FIG. 2 is a diagram showing a relationship between a back force and a work straightness at the time of cutting an Al—Mg alloy.

FIG. 3 is a diagram showing a relationship between a rake angle, a side rake angle and a back force of a tool.

FIG. 4 is a perspective view of a mirror surface cutting device including a tool setting device according to an embodiment of the present invention.

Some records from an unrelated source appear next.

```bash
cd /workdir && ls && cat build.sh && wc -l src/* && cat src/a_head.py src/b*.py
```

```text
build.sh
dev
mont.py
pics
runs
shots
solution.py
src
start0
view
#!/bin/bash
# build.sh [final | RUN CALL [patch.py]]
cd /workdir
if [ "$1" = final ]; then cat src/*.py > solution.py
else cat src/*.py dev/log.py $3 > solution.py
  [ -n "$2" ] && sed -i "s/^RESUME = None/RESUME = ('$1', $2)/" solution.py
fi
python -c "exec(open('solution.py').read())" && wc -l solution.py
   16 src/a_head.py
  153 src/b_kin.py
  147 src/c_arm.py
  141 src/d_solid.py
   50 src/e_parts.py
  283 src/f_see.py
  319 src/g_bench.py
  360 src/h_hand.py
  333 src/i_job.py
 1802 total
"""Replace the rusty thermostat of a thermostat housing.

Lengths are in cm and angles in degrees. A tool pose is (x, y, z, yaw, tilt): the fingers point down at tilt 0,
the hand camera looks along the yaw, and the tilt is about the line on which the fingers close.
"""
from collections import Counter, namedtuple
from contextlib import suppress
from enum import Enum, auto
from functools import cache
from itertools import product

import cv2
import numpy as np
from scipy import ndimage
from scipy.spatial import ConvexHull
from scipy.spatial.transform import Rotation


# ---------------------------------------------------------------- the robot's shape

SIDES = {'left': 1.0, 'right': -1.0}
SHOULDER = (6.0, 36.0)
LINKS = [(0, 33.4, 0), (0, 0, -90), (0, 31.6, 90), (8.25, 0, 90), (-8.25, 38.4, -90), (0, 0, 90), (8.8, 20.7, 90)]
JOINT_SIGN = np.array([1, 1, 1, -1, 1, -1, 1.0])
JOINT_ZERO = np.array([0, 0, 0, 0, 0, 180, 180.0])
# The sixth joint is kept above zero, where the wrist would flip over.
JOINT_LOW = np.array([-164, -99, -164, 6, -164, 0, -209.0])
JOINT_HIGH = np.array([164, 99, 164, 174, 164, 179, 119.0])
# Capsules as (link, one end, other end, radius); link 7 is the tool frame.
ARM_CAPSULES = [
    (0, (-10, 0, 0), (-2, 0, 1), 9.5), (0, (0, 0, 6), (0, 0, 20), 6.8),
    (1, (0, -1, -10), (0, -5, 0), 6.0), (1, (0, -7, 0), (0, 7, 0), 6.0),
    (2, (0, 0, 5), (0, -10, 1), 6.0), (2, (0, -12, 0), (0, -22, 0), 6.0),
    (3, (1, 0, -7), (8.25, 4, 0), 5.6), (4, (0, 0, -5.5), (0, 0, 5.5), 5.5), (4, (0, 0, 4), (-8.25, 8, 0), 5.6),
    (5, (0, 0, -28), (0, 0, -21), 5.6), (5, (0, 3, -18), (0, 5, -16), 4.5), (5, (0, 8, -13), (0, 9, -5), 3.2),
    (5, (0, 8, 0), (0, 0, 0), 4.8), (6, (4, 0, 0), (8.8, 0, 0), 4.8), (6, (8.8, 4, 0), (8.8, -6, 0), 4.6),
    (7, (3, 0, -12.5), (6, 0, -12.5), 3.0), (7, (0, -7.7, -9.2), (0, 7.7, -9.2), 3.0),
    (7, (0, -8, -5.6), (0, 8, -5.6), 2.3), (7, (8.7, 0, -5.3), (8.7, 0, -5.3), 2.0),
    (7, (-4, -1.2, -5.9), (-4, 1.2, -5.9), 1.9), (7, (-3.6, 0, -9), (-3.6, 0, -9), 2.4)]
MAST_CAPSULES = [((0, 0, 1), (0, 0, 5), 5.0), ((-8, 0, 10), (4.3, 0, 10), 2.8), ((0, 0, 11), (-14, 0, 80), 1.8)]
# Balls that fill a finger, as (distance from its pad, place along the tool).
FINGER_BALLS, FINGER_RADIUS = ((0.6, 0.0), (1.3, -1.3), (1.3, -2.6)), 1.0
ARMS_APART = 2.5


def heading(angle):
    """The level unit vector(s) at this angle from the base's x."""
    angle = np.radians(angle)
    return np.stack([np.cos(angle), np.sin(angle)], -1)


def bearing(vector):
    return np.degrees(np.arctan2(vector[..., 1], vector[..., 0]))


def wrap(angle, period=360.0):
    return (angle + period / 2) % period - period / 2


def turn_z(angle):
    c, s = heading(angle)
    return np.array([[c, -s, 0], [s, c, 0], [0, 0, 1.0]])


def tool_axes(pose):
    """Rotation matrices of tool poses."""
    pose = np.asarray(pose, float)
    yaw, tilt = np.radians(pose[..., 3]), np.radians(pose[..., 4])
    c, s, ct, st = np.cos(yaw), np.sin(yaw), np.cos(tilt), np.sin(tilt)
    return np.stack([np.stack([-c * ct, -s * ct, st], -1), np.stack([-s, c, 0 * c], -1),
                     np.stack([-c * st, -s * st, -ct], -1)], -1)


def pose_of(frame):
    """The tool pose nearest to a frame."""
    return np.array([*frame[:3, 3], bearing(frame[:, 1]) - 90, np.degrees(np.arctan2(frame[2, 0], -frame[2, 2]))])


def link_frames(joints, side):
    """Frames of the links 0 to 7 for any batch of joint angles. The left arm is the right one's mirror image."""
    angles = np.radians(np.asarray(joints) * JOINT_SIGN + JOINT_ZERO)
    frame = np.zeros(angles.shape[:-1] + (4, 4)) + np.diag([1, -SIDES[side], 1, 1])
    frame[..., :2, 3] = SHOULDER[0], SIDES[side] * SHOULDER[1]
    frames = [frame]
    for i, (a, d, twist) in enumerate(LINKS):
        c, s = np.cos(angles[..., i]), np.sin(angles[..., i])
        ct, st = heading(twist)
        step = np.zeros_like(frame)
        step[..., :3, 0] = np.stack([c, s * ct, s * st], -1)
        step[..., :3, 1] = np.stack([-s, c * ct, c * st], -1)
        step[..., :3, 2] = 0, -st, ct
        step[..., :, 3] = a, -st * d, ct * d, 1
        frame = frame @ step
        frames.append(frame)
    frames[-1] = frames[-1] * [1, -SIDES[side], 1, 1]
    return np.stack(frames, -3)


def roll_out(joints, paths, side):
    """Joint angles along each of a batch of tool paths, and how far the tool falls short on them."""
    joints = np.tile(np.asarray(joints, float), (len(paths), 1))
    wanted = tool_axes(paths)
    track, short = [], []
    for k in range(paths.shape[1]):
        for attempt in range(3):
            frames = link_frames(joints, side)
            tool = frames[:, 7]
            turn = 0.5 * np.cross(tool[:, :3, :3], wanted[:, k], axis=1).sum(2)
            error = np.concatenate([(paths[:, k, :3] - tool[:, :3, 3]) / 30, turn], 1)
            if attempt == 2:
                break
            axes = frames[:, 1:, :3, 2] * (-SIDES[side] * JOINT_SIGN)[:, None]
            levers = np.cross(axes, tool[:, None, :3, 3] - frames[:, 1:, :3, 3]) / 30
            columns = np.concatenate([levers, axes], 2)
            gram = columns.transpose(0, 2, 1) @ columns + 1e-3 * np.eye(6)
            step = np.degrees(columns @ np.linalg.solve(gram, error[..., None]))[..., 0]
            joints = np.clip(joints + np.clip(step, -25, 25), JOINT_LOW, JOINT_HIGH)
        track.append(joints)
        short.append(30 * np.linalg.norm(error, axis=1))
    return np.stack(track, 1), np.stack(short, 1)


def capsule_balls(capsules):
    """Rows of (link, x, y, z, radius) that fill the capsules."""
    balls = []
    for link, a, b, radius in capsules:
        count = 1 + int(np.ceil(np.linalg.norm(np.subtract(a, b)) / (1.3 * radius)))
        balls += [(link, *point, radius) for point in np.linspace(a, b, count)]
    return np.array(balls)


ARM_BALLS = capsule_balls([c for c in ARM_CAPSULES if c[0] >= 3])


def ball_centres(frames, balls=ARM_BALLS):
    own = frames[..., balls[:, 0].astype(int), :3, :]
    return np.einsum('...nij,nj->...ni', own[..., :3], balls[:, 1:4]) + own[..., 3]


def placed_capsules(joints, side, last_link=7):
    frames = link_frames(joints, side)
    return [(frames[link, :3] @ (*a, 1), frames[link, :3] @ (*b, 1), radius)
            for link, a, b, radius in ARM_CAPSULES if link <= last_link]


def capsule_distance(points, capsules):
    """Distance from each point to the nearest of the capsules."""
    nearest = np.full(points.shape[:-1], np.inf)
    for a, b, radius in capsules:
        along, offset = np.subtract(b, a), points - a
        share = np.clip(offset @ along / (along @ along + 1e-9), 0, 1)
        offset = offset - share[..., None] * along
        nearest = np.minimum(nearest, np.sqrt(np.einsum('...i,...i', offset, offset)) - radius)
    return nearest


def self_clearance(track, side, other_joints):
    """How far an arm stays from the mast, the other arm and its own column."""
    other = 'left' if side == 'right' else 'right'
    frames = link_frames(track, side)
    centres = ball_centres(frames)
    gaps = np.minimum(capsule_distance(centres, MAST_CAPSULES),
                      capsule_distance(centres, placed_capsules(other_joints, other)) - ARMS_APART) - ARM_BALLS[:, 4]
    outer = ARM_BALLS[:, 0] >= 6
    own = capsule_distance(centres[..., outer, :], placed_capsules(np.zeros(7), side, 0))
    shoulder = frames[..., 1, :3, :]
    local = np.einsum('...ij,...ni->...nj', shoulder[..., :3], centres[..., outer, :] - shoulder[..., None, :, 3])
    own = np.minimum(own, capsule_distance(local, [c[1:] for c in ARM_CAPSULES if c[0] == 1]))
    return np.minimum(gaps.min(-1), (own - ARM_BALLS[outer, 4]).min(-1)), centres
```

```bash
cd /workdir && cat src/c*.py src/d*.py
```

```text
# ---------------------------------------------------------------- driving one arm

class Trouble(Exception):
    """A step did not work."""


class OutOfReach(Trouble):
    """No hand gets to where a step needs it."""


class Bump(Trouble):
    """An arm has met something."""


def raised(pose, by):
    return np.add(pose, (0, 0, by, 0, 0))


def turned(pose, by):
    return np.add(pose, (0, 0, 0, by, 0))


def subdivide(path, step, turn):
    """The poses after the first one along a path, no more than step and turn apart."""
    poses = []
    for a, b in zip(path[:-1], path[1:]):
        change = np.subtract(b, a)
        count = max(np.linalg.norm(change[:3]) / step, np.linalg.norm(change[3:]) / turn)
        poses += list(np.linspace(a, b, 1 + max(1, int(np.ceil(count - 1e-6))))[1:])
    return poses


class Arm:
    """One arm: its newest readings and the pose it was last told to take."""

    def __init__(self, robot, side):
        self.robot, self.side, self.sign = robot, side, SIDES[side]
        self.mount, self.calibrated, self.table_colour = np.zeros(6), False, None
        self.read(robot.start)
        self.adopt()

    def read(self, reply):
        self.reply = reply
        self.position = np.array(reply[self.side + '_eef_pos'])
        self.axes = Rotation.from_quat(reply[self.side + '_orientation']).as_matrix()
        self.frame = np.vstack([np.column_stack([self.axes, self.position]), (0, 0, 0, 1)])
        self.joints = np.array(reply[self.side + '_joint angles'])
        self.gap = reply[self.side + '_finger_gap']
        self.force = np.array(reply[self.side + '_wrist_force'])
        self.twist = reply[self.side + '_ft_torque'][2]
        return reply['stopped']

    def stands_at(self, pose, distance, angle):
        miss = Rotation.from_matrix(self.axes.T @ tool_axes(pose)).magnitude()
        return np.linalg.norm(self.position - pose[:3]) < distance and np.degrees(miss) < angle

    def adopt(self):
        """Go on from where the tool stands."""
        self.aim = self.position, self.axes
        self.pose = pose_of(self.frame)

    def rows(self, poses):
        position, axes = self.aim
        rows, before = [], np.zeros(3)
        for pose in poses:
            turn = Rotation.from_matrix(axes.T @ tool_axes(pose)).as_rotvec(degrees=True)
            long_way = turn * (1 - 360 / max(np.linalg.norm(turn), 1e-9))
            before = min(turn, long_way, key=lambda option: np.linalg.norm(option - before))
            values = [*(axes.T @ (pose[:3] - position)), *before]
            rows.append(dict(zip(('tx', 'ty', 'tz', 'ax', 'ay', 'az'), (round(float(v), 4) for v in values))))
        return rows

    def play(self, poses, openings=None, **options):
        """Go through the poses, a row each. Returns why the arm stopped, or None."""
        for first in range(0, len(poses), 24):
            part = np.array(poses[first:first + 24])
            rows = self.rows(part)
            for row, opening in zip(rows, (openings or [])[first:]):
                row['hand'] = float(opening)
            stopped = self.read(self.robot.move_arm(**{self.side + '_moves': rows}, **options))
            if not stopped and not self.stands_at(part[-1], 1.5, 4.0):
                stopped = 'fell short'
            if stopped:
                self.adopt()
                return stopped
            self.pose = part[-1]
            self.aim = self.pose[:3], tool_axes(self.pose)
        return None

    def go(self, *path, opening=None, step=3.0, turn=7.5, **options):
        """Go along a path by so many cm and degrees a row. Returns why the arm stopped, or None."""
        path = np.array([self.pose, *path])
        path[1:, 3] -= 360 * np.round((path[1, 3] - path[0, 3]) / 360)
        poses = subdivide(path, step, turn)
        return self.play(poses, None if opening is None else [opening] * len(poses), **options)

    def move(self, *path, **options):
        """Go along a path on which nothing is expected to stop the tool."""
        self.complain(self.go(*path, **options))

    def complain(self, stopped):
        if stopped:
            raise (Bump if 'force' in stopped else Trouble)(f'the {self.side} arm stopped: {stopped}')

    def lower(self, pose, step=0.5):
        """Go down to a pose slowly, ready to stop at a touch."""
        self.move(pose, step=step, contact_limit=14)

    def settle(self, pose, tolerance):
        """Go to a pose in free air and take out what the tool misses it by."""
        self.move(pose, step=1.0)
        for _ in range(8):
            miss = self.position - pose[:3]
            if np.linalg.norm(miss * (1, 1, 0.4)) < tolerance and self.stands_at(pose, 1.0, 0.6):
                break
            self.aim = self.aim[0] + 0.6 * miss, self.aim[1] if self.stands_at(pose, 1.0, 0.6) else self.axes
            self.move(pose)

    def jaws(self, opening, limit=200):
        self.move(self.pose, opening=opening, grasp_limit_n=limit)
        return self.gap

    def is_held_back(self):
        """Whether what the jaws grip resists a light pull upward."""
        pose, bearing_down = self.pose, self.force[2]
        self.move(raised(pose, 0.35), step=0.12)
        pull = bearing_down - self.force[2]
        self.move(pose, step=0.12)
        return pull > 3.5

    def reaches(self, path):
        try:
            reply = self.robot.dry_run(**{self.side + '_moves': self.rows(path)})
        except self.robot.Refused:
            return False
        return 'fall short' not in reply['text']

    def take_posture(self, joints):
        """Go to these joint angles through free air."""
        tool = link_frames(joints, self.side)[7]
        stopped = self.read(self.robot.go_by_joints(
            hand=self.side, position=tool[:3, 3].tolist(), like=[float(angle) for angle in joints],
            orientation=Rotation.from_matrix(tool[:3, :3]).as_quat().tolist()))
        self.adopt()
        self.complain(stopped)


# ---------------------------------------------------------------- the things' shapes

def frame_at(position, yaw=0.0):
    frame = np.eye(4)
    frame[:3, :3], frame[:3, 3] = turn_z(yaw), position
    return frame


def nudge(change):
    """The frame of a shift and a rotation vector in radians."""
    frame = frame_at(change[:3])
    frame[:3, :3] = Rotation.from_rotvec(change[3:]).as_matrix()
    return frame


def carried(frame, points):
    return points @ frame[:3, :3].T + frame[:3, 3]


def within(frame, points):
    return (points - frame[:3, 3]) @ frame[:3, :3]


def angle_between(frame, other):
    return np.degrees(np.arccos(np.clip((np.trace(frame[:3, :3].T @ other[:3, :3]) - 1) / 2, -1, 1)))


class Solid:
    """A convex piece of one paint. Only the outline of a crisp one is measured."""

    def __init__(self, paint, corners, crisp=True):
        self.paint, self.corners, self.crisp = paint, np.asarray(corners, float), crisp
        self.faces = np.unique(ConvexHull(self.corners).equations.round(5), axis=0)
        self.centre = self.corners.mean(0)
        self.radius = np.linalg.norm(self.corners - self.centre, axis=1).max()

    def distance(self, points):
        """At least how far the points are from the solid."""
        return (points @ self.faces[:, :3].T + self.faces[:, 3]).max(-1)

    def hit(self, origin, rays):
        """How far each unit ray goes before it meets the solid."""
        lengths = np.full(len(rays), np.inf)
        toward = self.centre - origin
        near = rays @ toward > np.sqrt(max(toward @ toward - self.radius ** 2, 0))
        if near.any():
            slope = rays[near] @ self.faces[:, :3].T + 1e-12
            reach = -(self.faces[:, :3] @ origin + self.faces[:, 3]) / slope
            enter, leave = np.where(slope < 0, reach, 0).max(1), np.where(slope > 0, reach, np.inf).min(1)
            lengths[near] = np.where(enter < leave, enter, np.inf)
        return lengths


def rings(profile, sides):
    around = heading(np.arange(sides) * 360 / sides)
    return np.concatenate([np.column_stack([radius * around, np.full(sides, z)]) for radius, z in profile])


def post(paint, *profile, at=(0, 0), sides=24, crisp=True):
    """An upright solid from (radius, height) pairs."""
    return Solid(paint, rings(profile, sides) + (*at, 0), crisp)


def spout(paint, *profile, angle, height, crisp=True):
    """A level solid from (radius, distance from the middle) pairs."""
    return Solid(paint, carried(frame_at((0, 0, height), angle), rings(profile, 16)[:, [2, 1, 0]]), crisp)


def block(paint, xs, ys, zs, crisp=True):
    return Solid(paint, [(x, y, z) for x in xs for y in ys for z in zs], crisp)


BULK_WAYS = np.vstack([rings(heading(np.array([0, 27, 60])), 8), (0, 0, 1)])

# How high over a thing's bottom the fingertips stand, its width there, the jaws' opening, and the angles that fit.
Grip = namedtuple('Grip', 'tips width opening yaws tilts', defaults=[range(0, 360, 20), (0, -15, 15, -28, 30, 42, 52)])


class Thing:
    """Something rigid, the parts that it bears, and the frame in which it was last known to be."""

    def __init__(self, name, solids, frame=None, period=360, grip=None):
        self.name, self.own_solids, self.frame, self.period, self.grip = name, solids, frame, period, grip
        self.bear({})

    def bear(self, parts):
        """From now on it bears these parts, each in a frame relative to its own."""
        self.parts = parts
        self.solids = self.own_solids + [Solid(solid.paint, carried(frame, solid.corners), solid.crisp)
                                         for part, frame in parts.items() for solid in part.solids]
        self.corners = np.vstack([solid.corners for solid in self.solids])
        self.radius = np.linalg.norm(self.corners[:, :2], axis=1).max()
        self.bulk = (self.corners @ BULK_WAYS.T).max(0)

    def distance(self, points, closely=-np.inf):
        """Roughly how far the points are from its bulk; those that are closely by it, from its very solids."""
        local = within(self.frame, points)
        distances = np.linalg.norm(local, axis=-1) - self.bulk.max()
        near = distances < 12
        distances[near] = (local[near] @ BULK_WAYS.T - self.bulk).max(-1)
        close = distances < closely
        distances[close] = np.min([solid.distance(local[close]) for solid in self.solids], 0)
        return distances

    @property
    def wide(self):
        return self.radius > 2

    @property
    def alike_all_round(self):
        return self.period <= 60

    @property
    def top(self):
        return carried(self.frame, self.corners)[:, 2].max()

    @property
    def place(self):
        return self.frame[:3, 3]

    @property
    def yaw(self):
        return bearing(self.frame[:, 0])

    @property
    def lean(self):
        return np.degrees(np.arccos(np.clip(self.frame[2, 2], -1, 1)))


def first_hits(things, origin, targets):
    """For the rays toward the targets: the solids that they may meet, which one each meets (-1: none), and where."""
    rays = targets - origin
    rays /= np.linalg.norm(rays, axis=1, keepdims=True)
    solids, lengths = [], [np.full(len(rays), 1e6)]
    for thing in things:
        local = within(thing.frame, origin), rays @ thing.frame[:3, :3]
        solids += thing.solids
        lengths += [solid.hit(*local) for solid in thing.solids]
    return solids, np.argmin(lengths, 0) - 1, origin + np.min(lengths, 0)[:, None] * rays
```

FIG. 5 is a schematic diagram of a control circuit of a tool setting device according to an embodiment of the present invention.

[Explanation of symbols]

1 ... Tool, 2 ... Workpiece, 3 ... Spindle, 4 ... Spindle motor, 5
... Turret, 6 ... Table, 7, 8 ... Feed motor, 9 ... Bed, 10 ... Cutting fluid supply nozzle, 11 ... Chip suction duct, 12 ... Vacuum chuck, 13 ... Chuck base, 14
... tool holder A, 16 ... tool holder B, 18 ... tool holder C, 20 ... tool holder, 22, 23 ... actuator, 24 ... dynamometer, 25 ... charge amplifier, 26 ... A /
D converter, 27 ... Memory, 28 ... CPU, 29 ... Output port, 30, 31 ... D / A converter, 32, 33
…servo amplifier.

Claims (1)

[Claims] 1. A vacuum lathe for cutting a workpiece using a tool, the vacuum chuck being disposed on a bed of the precision lathe and supporting the workpiece rotatably around the axis of the spindle, and the bed. A table that is placed above and that can slide only in the direction perpendicular to the main axis of rotation (tool feed direction), and a table that is placed on the table and that can slide in the direction parallel to the main axis of rotation (cutting direction) Turret and a tool holder on the tool rest on the turret, which rotatably supports the tool around the axis of the spindle, an actuator for rotating the tool holder, and the tool holder. A tool holder rotatably supported around an axis perpendicular to the rotation axis of
Based on an output signal of the detection means, an actuator that drives the rotation of the tool, a means that is arranged between the tool holder and the tool holder and that detects a cutting force during machining of the workpiece, It comprises a control means for controlling the actuator to rotate the tool around the axis of the spindle and around an axis perpendicular to the axis of rotation of the spindle to adjust the setting state of the tool. Characteristic tool setting device.